CNN's Nov. 13 lawsuit is not the first time the office of the president and the media have clashed. (Video: Elyse Samuels/The Washington Post)

CNN filed a lawsuit against the Trump administration on Tuesday, alleging a First Amendment violation and demanding that journalist Jim Acosta’s White House credentials be restored.

The lawsuit comes in the aftermath of a heated news conference held by President Trump on Wednesday, after the midterms.

After several questions about Trump’s inflammatory rhetoric regarding a caravan of Central American migrants, the president lashed out at Acosta, calling the CNN reporter “a rude, terrible person.”

“You shouldn’t be working for CNN,” he snapped.

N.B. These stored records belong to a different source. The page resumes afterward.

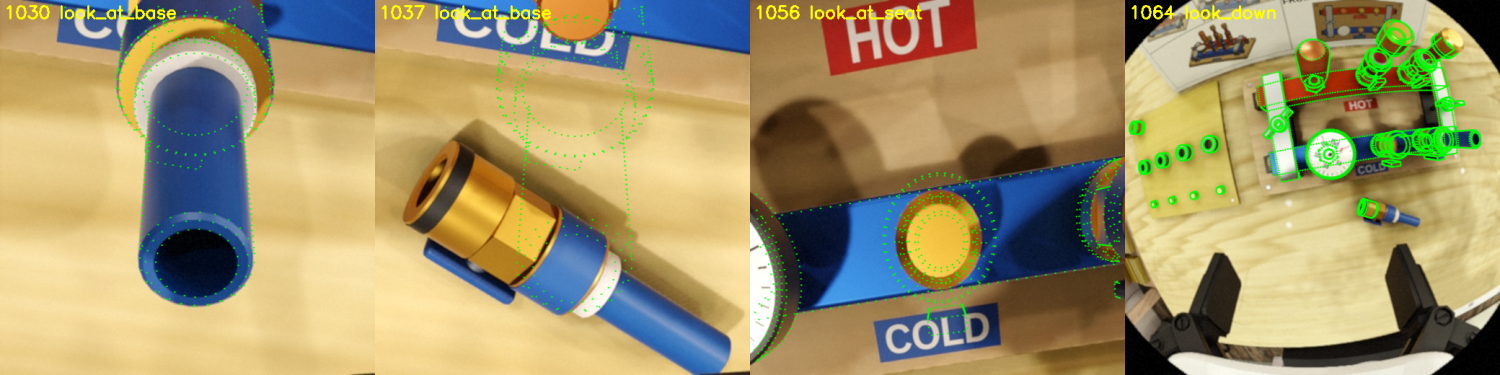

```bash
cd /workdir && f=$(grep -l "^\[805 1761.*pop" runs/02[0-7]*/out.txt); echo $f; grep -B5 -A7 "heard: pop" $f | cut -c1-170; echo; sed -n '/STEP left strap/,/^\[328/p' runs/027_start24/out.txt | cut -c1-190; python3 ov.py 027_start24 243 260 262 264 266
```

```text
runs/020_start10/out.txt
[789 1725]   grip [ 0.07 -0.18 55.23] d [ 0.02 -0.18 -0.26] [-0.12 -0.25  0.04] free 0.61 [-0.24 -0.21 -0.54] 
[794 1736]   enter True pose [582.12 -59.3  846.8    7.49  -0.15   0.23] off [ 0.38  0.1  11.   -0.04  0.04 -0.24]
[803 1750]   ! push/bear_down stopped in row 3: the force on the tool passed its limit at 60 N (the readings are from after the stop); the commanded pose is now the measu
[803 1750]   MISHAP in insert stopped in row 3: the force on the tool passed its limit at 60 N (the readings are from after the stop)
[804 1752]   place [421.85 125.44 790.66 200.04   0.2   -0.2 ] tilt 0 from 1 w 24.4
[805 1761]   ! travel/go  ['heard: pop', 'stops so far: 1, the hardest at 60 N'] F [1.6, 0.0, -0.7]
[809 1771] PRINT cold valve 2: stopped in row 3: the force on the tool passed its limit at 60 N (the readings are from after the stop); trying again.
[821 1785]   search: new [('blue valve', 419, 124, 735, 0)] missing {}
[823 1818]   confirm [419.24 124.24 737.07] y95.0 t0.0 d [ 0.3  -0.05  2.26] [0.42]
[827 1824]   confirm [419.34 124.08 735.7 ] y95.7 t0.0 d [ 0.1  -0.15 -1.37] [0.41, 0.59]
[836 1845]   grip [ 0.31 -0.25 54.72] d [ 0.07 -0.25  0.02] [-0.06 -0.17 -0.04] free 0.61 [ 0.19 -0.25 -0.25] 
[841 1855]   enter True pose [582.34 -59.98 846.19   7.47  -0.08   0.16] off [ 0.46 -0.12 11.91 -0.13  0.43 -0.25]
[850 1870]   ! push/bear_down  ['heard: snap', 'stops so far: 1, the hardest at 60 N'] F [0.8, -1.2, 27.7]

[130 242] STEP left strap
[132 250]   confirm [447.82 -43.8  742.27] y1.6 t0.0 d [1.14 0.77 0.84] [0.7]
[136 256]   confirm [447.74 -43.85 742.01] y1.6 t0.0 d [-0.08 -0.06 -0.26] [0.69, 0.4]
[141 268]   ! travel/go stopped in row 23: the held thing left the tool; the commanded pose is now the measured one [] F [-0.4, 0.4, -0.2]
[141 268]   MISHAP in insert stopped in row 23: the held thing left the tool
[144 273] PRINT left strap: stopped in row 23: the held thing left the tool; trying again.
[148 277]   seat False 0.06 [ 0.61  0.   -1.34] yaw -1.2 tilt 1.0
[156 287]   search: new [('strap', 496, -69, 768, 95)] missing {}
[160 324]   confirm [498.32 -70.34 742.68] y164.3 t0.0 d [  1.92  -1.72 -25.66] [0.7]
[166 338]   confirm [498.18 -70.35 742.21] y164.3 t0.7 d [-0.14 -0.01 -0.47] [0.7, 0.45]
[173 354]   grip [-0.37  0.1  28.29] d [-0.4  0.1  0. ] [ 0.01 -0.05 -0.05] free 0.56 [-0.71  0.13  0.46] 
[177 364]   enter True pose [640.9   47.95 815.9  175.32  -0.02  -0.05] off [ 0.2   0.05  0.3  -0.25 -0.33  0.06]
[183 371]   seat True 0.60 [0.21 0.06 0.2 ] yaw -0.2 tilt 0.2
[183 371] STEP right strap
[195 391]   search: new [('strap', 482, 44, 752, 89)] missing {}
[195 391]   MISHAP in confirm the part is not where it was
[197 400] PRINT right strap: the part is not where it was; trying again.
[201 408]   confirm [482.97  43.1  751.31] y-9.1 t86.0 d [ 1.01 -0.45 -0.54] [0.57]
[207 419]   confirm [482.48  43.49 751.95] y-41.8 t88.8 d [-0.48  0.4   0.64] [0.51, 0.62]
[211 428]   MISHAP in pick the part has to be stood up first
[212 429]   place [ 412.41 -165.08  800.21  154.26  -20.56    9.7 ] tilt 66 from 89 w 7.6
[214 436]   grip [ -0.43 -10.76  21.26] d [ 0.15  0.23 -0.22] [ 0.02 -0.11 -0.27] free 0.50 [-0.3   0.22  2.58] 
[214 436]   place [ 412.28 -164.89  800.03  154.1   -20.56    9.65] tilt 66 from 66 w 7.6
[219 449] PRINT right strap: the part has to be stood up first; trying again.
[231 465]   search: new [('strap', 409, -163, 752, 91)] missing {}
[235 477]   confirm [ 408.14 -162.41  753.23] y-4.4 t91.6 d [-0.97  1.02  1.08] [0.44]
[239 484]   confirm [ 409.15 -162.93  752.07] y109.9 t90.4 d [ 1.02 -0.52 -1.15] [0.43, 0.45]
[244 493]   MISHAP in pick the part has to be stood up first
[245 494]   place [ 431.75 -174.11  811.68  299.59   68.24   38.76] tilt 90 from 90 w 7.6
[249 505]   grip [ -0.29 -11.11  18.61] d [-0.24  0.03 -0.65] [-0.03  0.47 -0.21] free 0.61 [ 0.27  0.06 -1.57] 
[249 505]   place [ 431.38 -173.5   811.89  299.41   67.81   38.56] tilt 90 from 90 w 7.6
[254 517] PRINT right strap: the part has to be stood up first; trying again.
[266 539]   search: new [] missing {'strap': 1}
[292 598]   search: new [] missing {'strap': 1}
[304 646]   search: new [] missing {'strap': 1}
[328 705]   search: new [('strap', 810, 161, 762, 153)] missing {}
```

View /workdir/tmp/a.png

Hours later, the hostility between the administration and CNN’s star White House correspondent reached new heights, when Acosta announced that his press pass had been suspended.

White House press secretary Sarah Sanders initially attributed the revocation to Acosta’s interaction with a White House intern at the news conference, saying that he’d placed his hands on the intern, who was trying to take the microphone away from Acosta during his back-and-forth with the president.

In a statement after CNN sued, however, Sanders shifted and blamed the reporter’s alleged rowdy behavior and “attempts to monopolize the floor.”

The White House is changing its tune on why it yanked Jim Acosta’s press pass

CNN’s lawsuit — filed in U.S. District Court in Washington — names CNN and Acosta as plaintiffs. Trump, Chief of Staff John F. Kelly, Deputy Chief of Staff for Communications Bill Shine, Sanders, and the U.S. Secret Service are named as defendants. The lawsuit alleges a violation of the First Amendment; a violation of the Fifth Amendment, which guarantees due process in government actions; and a violation of the Administrative Procedure Act.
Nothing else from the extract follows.